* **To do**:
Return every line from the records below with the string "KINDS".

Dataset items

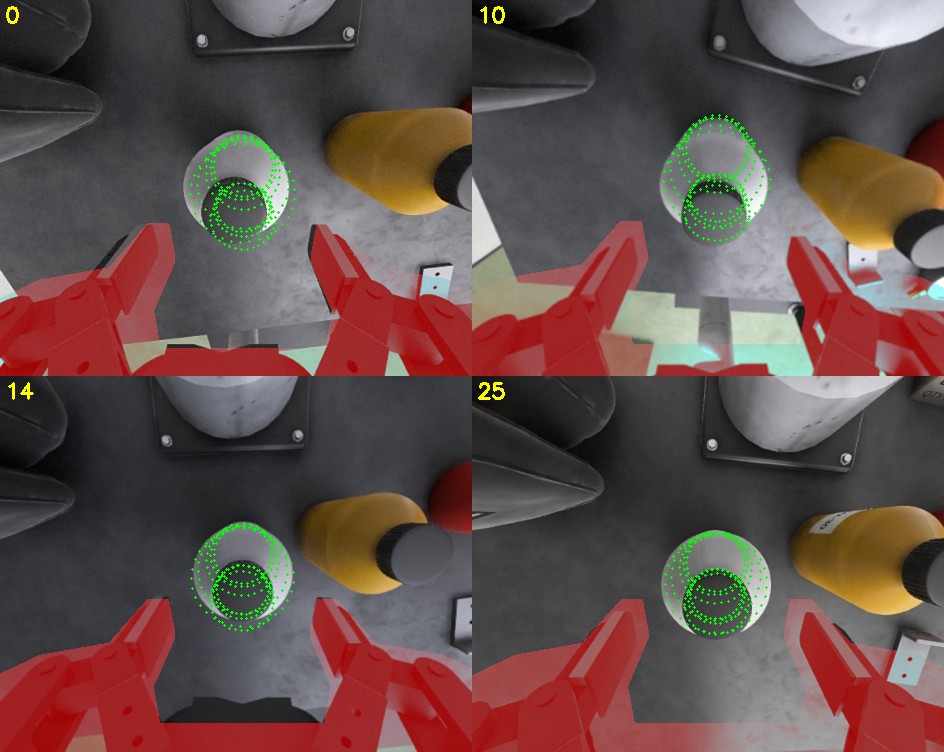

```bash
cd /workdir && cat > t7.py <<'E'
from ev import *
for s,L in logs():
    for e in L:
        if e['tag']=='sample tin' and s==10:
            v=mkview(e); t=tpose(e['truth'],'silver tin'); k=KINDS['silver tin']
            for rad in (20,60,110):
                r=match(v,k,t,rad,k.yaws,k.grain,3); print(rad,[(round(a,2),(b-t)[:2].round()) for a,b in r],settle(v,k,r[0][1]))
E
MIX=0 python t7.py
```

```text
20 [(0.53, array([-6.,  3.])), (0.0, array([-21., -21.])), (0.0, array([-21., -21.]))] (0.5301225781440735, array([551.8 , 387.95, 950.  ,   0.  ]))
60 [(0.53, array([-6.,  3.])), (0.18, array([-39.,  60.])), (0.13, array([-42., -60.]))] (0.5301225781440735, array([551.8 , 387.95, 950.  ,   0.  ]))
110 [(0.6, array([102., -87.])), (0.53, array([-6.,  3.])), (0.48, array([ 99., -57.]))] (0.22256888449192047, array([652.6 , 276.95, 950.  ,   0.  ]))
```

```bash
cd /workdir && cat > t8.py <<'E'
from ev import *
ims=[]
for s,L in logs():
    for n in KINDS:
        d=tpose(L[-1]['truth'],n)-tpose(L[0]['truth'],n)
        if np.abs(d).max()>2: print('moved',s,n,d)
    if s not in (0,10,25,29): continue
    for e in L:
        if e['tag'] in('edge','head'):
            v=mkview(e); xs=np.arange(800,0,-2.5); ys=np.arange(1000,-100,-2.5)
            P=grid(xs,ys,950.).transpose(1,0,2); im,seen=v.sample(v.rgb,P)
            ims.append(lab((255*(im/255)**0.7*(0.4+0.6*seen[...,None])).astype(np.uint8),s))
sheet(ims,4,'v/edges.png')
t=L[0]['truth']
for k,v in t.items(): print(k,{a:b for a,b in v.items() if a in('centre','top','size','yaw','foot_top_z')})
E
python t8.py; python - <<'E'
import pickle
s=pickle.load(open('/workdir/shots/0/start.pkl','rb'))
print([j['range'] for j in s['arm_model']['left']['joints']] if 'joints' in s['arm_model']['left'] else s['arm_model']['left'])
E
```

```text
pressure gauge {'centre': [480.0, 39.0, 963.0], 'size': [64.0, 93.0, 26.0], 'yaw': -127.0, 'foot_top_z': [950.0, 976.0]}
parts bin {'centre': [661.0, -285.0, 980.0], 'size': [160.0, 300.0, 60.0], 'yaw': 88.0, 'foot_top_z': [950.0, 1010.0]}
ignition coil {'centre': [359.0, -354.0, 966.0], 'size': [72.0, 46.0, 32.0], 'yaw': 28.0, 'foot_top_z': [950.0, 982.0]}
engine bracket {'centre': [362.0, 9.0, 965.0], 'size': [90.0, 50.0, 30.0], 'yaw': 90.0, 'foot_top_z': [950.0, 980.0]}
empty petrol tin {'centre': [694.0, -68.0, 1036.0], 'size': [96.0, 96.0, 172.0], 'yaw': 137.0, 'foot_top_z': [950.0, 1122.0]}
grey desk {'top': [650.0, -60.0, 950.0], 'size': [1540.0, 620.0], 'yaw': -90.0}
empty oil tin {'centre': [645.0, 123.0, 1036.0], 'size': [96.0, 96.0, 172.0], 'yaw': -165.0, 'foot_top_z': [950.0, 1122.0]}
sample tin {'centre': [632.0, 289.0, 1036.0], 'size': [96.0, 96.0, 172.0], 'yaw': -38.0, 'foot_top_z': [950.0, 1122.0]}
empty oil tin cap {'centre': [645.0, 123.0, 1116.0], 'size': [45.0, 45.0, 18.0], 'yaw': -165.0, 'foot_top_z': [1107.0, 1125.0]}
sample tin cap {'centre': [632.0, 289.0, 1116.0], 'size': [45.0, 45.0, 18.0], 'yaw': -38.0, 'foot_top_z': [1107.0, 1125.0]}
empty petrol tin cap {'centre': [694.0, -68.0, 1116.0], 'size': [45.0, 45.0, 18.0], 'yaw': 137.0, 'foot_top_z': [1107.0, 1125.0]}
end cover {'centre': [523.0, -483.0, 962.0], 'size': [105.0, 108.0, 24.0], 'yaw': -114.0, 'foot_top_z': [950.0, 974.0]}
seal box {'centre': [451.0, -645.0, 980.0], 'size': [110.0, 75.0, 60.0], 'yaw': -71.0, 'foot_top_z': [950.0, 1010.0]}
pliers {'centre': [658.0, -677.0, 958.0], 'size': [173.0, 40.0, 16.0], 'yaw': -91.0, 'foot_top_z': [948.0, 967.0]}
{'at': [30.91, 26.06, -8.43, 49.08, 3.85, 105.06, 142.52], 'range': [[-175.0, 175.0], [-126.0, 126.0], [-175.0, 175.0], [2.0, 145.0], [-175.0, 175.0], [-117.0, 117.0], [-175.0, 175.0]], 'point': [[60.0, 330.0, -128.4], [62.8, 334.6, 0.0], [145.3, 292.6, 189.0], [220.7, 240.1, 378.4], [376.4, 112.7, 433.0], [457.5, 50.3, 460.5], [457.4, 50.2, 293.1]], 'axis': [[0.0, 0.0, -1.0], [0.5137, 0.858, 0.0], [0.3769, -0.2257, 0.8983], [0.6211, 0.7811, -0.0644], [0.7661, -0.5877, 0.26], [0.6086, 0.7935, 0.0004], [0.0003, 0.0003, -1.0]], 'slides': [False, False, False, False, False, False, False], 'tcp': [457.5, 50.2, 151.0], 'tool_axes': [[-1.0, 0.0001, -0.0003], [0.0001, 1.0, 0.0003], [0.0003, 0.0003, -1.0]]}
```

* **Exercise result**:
            v=mkview(e); t=tpose(e['truth'],'silver tin'); k=KINDS['silver tin']
    for n in KINDS:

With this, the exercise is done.